Estamos enfrentando uma pandemia que mudou muito a forma como vivemos, como nos relacionamos e, em muitos casos, até como vemos a vida. Pelo menos era essa a expectativa de muitos de nós quando a pandemia começou. Muita gente, me incluo neste grupo, acreditava que a humanidade ia rever muitas de suas condutas. Infelizmente não aconteceu com tanta gente, especialmente com os governantes que, em sua grande maioria não tomaram medidas para conter o vírus e salvar vidas.
Vimos pessoas morrendo por falta de vacinas que já tinham sido ofertadas, pessoas morrendo por falta de oxigênio de forma cruel e desumana, presidente imitando essas pessoas o que causou dor e indignação em quem tem, no mínimo, um pingo de humanidade. E continuamos a vida. Quem de nós escapou do vírus, pelo menos.
Muitas pessoas ainda não tinham contraído, ou se tinham tinha sido de forma assintomática. Então as medidas de contenção foram flexibilizadas e fomos voltando ao normal, não ao novo normal como dizia o Átila em suas lives no início da pandemia. Voltamos a nos aglomerar, o que era um temor alguns meses antes. Fomos deixando de lado o uso das máscaras, afinal estávamos todos vacinados, ou pelo menos deveríamos estar já que as vacinas estão disponíveis. Me recuso a falar sobre negacionista e pessoas sem consciência de que vacinas não são uma decisão pessoal, mas uma obrigação de todos pela saúde de seu corpo e de todas as pessoas.
E então, no meio do ano de 2022 os casos de infecção pelo vírus voltaram a subir. Entramos na 4ª onda da pandemia. Pessoas que nunca tinham apresentado sintomas começaram a testar positivo e relatar muitas dificuldades durante o período de contaminação e depois. Eu sou uma dessas pessoas.

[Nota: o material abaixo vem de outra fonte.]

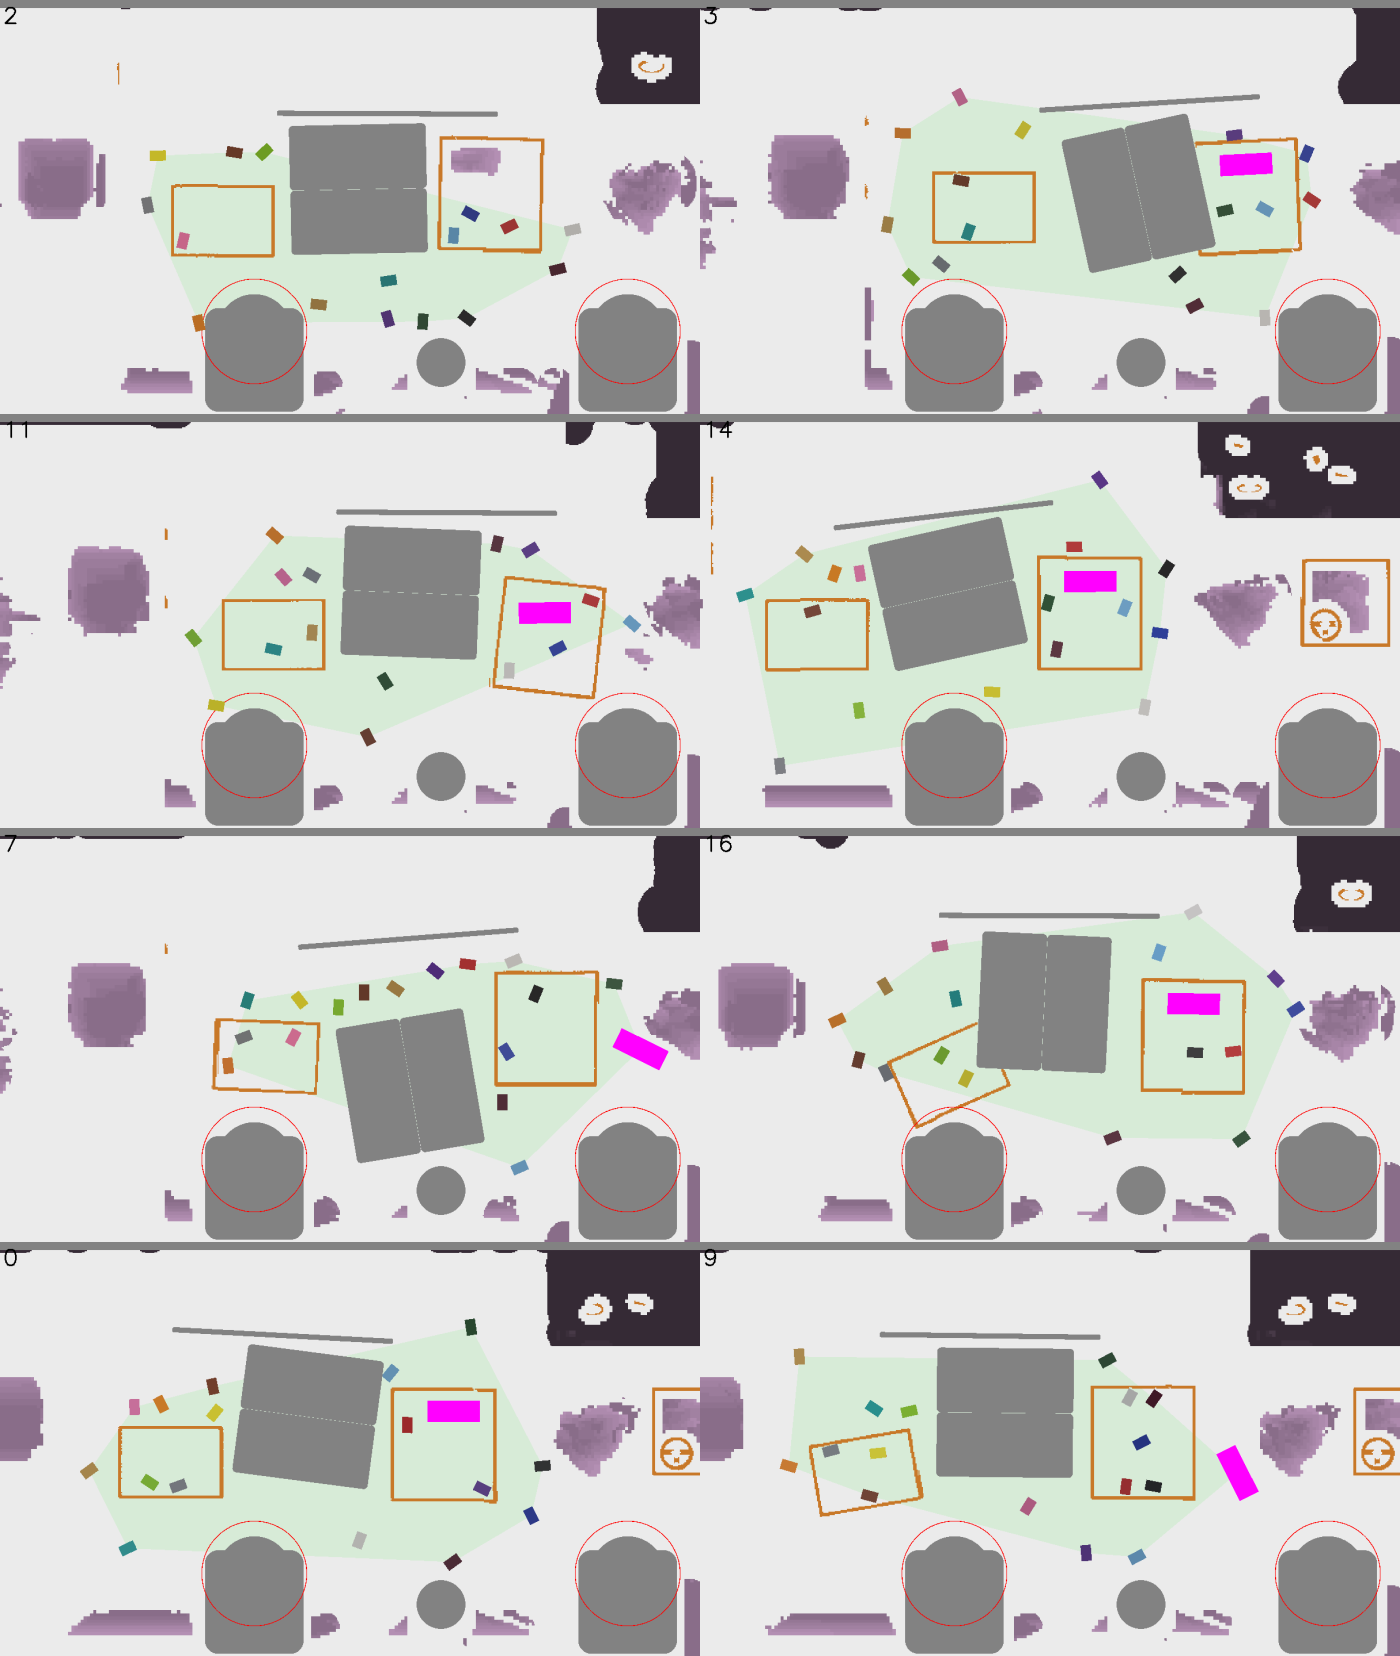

Em uma quarta feira no final do mês de maio fui treinar capoeira, como fazia pelo menos duas vezes por semana, e não aguentei o treino. Senti uma fraqueza, um cansaço e falta de controle sobre o meu corpo que nunca tinha sentido antes. Parei o treino e fiquei estarrecida com aquilo que estava sentindo. Era algo novo e assustador. No dia seguinte me senti muito indisposta, mas ainda sem nenhuma outra manifestação. Fiquei em casa, já que meu trabalho é em home office e descansei o quanto pude, afinal, não tinha forças para fazer mais nada.
Na sexta pela manhã, quando acordei, percebi que não tinha forças nem mesmo para ficar sentada. Meu corpo estava em exaustão. Fiz minha terapia on-line logo cedo e ainda descrevi para a minha psicóloga que o que eu sentia, parecia um quadro de depressão profunda, mas não entendia como e porque uma depressão se manifestaria do dia para noite, ainda mais em uma das melhores fases da minha vida.
Eu estava a todo vapor! Trabalhando, treinando capoeira, indo pro samba, fiz novos amigos, estava empolgada com a produção de um documentário sobre o meu Mestre de capoeira. Tinha planos de vida, projetos de futuro, ações no presente. Não tinha como ser depressão o que eu estava vivendo, mesmo que, em meu corpo, parecesse.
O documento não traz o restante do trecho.